26 Mar 2013
The filler is Honduran and Dominican (the same as the Namakubi), while the wrapper and binder—Ecuador Habano and Honduran corojo, respectively—come from the OSOK. (Though OSOK conspicuously isn’t mentioned by name in Camacho’s press release for the cigar. I’ve heard that trademark will stay with Edgar Hoille, who now makes his cigars separate from the Camacho umbrella.)
The line comes in four sizes: three figuardos and one small parejo dubbed the Papi Chulo that debuted in the Namakubi line. The cigar has the same samuri-inspired packaging as the Namakubi, including paper tubes for the larger three sizes.
For this review, I smoked four of the Ranfla size, a 5.5-inch mini diadema that has a 30 ring gauge at the head, 50 in the middle, and 19 at the tapered foot. The cigars sell for $50 for a 5-pack or $90 for a box of 10 at Emerson’s.
Pre-light the draw shows some woody spice and clove. Once lit, I found roast coffee beans and burnt toast flavors along with oak and slight floral notes.
The cigar starts out medium-bodied but pretty quickly ramps up to medium- to full-bodied. The flavors really hit the front and roof of your mouth, and the interplay between the Ecuador wrapper and Honduran tobacco is evident.

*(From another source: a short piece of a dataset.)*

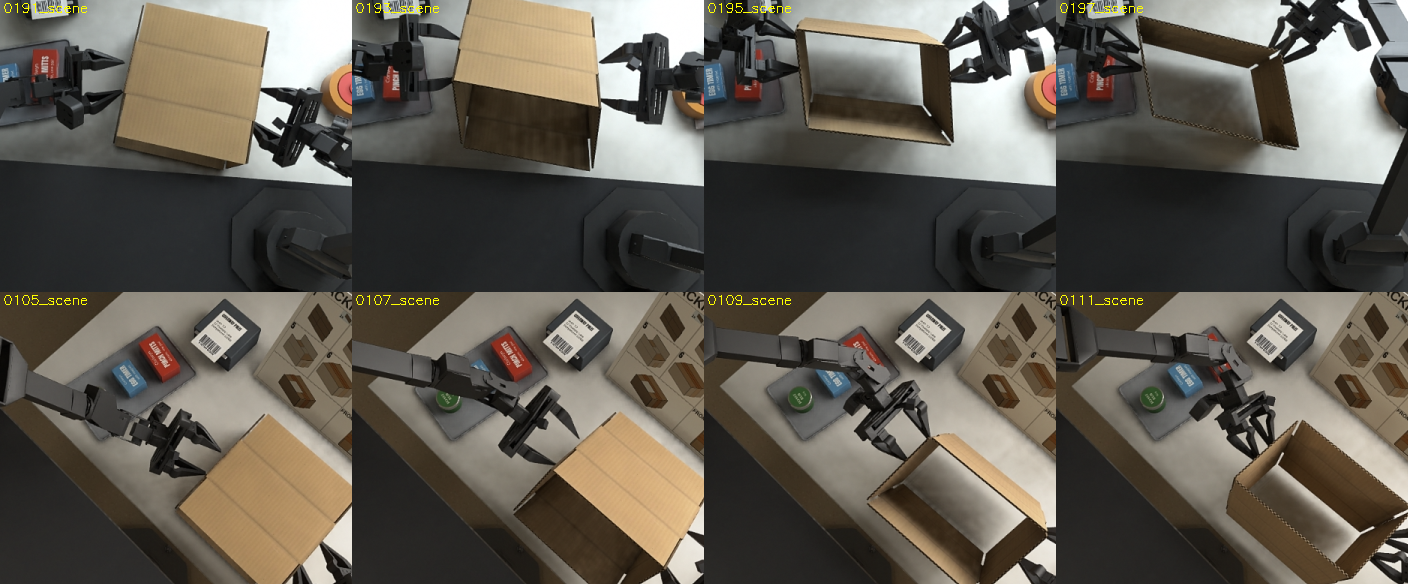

Fans of Honduran tobacco should definitely seek out this new cigar. Others might find the dominating woodiness lacks balance.
Either way, it’s a welcome addition with admirable construction and a flavor combination not replicated by anything else on the market. That earns the Room 101 Namakubi Ecuador Ranfla three and a half stogies out of five.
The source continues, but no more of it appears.